In 2019 I decided to back off the roads (with the exception of the Boston Marathon) and return to the trails, running three trail 50Ks and my first 50 miler. I kept regular tempo/road marathon pace workouts in for the first six months of the year, then backed off the aggressive pacing to follow The Happy Runner’s “Less Miles More Smiles” [https://trailrunnermag.com/training/training-for-your-first-ultra-over-50k.html] 50 mile training plan, which focuses on speed hill training, working your downhill pacing, and short interval speed work, skills that are highly compatible with trail ultra racing.


And it was a very fun year. But god help me, I missed the drumbeat of the track and the relentless push of road marathon pace and my Saucony Kinvaras.

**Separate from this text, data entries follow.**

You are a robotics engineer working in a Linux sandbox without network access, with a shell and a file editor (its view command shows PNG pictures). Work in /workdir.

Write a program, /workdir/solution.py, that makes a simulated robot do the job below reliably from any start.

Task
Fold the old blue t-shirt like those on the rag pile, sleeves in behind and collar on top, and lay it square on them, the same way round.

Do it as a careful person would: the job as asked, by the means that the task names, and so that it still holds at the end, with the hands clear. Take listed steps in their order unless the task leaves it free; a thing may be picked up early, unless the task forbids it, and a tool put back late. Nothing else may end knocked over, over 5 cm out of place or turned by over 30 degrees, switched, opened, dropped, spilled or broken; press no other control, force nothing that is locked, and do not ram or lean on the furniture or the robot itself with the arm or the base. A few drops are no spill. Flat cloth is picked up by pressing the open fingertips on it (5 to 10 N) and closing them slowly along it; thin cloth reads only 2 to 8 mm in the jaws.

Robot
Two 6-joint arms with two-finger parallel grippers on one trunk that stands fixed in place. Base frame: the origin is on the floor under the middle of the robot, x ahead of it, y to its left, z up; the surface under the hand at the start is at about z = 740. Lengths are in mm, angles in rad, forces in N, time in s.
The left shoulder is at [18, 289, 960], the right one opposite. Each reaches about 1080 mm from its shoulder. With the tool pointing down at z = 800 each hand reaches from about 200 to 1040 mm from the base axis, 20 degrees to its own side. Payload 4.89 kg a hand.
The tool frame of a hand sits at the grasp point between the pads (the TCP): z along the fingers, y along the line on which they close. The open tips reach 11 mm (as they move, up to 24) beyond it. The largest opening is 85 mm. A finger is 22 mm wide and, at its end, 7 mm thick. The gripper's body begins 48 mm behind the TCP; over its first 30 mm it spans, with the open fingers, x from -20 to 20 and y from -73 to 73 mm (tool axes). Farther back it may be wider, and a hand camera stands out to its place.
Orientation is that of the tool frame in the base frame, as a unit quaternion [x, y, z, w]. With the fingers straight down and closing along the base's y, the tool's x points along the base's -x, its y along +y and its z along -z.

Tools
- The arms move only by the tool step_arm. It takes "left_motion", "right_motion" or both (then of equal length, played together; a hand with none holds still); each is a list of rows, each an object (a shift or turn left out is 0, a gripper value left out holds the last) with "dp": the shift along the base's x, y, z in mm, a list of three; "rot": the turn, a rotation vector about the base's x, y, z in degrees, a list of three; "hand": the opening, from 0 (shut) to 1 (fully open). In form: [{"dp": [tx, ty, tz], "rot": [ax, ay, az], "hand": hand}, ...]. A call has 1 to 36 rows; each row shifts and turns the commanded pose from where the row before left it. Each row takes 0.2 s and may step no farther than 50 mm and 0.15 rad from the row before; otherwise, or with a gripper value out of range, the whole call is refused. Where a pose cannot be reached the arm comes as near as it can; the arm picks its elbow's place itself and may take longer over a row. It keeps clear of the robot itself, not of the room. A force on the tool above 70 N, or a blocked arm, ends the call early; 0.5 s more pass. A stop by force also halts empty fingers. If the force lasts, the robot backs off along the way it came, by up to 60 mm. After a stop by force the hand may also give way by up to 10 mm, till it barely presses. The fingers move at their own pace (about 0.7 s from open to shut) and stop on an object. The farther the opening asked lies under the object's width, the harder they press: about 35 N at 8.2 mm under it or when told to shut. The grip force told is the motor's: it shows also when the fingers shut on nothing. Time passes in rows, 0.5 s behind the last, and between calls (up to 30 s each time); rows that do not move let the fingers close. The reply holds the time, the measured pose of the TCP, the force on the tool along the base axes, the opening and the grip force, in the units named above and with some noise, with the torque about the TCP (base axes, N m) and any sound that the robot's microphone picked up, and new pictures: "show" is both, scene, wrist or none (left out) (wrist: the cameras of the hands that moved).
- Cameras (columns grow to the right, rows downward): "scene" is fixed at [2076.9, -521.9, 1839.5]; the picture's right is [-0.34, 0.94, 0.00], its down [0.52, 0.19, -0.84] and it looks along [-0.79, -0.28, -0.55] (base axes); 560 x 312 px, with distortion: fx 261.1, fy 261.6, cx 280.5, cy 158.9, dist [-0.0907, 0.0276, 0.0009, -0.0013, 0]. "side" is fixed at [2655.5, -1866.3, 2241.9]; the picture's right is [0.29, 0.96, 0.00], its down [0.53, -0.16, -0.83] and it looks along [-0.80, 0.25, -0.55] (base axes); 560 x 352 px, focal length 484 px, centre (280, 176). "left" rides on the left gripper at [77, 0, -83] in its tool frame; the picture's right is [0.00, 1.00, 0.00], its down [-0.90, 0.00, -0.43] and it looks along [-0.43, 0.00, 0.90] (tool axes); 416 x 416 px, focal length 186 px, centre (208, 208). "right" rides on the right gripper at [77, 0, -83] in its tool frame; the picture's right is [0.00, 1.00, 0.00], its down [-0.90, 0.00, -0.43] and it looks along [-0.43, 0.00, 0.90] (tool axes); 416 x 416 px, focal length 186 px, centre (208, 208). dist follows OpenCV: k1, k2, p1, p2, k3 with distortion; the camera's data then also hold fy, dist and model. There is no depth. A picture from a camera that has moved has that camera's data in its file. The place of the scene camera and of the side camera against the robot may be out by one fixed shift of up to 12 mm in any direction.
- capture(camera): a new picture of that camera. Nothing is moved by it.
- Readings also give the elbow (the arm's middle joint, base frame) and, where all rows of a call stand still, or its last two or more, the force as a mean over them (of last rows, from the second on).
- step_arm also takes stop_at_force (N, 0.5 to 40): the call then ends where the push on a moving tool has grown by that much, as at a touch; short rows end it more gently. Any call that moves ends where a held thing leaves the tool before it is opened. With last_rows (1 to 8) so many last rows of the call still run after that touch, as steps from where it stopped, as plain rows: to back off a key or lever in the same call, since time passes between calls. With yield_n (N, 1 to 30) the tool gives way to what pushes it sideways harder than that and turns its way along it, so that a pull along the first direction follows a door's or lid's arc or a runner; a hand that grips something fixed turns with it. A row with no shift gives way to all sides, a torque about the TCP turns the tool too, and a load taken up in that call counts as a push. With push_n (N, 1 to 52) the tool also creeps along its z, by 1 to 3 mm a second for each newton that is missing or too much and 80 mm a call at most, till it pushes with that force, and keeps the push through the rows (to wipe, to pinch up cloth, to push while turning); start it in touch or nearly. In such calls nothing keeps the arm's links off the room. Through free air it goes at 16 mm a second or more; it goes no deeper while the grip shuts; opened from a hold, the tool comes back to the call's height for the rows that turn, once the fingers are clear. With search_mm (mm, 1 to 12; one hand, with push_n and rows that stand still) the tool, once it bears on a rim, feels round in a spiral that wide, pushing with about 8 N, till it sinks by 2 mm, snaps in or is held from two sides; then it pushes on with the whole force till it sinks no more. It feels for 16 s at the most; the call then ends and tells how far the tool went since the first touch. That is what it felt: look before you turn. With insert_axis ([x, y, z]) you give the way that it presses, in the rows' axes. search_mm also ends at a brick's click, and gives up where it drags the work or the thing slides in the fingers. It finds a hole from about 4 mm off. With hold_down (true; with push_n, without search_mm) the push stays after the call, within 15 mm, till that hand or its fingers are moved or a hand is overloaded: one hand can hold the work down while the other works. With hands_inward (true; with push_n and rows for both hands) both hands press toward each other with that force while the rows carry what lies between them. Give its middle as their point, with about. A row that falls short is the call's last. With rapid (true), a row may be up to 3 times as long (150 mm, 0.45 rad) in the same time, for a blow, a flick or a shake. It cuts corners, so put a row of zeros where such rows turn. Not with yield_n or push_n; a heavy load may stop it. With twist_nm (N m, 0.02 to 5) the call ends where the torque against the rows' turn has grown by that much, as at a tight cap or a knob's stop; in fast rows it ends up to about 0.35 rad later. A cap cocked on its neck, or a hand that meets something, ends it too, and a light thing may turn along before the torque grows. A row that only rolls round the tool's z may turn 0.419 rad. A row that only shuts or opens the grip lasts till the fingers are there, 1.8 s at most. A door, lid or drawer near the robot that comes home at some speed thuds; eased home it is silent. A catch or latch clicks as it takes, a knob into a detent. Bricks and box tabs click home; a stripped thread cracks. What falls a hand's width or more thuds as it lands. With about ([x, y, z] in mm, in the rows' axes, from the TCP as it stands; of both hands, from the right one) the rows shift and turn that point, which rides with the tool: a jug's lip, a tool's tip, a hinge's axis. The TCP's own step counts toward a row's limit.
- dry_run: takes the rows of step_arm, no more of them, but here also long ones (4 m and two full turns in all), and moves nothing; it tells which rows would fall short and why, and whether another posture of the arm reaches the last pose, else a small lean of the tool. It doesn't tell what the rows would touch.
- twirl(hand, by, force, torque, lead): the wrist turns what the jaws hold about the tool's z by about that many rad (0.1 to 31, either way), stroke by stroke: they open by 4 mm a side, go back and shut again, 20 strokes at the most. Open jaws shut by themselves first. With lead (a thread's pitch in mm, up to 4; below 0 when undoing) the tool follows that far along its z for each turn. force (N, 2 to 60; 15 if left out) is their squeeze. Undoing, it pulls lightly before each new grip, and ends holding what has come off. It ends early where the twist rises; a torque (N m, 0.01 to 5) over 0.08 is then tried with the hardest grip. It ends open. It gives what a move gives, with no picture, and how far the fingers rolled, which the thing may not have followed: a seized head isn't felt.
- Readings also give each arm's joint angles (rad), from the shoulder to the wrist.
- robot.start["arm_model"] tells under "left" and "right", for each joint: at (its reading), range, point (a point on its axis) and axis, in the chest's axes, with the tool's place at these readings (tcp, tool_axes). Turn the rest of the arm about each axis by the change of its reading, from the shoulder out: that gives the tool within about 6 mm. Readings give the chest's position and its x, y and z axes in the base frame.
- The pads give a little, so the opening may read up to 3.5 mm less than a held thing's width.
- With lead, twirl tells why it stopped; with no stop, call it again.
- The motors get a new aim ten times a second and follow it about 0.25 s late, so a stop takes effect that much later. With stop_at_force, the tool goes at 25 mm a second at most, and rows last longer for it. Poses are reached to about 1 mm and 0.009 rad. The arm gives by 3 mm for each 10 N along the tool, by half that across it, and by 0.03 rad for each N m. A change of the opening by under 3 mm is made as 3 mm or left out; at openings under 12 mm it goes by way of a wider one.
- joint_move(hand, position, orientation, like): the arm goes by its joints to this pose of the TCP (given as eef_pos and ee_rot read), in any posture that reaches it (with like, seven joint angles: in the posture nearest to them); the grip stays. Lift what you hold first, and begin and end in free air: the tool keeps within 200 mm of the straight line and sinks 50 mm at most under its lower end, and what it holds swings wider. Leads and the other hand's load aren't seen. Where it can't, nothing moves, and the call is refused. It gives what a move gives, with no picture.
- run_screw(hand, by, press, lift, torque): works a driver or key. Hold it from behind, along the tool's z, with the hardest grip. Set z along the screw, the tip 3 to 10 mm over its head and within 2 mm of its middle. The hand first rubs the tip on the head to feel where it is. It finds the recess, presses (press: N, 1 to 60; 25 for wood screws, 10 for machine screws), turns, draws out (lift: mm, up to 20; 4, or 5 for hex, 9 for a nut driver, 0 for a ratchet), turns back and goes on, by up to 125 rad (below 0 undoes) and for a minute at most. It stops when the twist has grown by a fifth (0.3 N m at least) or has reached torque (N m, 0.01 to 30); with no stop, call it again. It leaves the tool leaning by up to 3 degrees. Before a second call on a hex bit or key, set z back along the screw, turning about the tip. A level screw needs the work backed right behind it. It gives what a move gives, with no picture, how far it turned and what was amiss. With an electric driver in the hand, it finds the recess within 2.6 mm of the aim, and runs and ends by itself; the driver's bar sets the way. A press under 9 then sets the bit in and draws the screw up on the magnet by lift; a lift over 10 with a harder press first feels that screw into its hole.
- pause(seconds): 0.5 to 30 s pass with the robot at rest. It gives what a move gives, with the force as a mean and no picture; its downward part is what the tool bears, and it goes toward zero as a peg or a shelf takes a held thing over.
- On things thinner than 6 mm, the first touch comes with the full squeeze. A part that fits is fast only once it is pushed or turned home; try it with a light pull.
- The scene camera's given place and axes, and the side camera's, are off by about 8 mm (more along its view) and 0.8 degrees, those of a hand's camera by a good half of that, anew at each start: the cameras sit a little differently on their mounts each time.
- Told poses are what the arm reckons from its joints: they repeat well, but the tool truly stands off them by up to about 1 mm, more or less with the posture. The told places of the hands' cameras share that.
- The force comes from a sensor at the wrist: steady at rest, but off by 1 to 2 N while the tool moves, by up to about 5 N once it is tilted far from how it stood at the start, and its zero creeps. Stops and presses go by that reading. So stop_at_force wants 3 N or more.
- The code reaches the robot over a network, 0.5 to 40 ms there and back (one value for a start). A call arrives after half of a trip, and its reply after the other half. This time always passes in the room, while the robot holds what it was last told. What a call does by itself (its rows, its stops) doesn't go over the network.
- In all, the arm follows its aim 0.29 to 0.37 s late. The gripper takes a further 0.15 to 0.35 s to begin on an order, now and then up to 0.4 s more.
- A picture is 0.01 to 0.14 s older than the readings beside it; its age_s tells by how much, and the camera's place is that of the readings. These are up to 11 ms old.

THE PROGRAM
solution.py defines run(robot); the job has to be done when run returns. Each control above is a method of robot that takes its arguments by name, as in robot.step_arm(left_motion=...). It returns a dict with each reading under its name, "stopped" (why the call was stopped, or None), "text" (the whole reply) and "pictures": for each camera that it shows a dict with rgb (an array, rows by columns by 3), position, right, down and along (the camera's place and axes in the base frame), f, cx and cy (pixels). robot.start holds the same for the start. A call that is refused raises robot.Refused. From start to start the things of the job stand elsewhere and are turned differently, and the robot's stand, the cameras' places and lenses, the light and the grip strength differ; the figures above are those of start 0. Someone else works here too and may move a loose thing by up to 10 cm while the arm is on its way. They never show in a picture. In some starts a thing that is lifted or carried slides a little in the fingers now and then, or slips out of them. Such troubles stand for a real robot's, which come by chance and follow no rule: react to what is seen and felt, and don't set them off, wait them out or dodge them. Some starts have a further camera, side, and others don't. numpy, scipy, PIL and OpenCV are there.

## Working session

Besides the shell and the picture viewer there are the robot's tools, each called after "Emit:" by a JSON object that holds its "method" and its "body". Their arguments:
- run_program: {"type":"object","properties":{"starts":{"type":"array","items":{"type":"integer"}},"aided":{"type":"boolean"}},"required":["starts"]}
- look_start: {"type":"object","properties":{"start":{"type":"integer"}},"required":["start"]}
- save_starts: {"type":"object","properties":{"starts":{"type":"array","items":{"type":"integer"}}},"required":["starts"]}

I missed reviewing my training plan for each week and finding peace with the pit in my stomach that signaled fear I could meet my pace targets…and then meeting my pace targets each week…and thinking “oh shit, now I need to meet next week’s pace targets”…and so on. So this year I am working towards running a 3:50 marathon on a flat course (Chicago in October). I truly do not know if I am capable of this, which is part of the vomit-in-my-mouth-a-little fun of setting a goal and then speaking it out loud. Pacing for a trail ultra, or even the really downhill, then slightly rolling, then slightly downhill Revel Big Cottonwood Marathon was not consistent – some miles were much faster than my overall goal pace, a few were slower, and some were right on pace. Chicago is a consistently flat course, which means I will need to hover right around 8:45 pace for almost four hours with no significant variation.


And friends, this is part of what I freaking love about training. It makes no difference in the sweet flow of life if I can do this or not. It won’t make the news or impact my nonexistent sponsorship deal. In the big picture, this time goal is way slower than a lot of people can run and way faster than a lot of people can run. Part of the appeal to me is the fact that it doesn’t really matter outside of the sheer happiness of following a training plan, one of my life’s great joys as a scientist and a running geek and a profound devotee of physiological adaptation. As Alex Hutchinson explores in “Endure: Mind, Body, and the Curiously Elastic Limits of Human Performance” (2018)*, you train your body to sustain a specific effort in order to “attenuate the distress signals that your muscles and heart send back to your brain. The pace will feel easier, so you’ll be able to sustain it for longer” (212). Can I train my body over the next eight months to internalize 8:45 pace to the extent that it is sustainable for three hours and fifty minutes with the genetics my parents gave me? Let’s see!!!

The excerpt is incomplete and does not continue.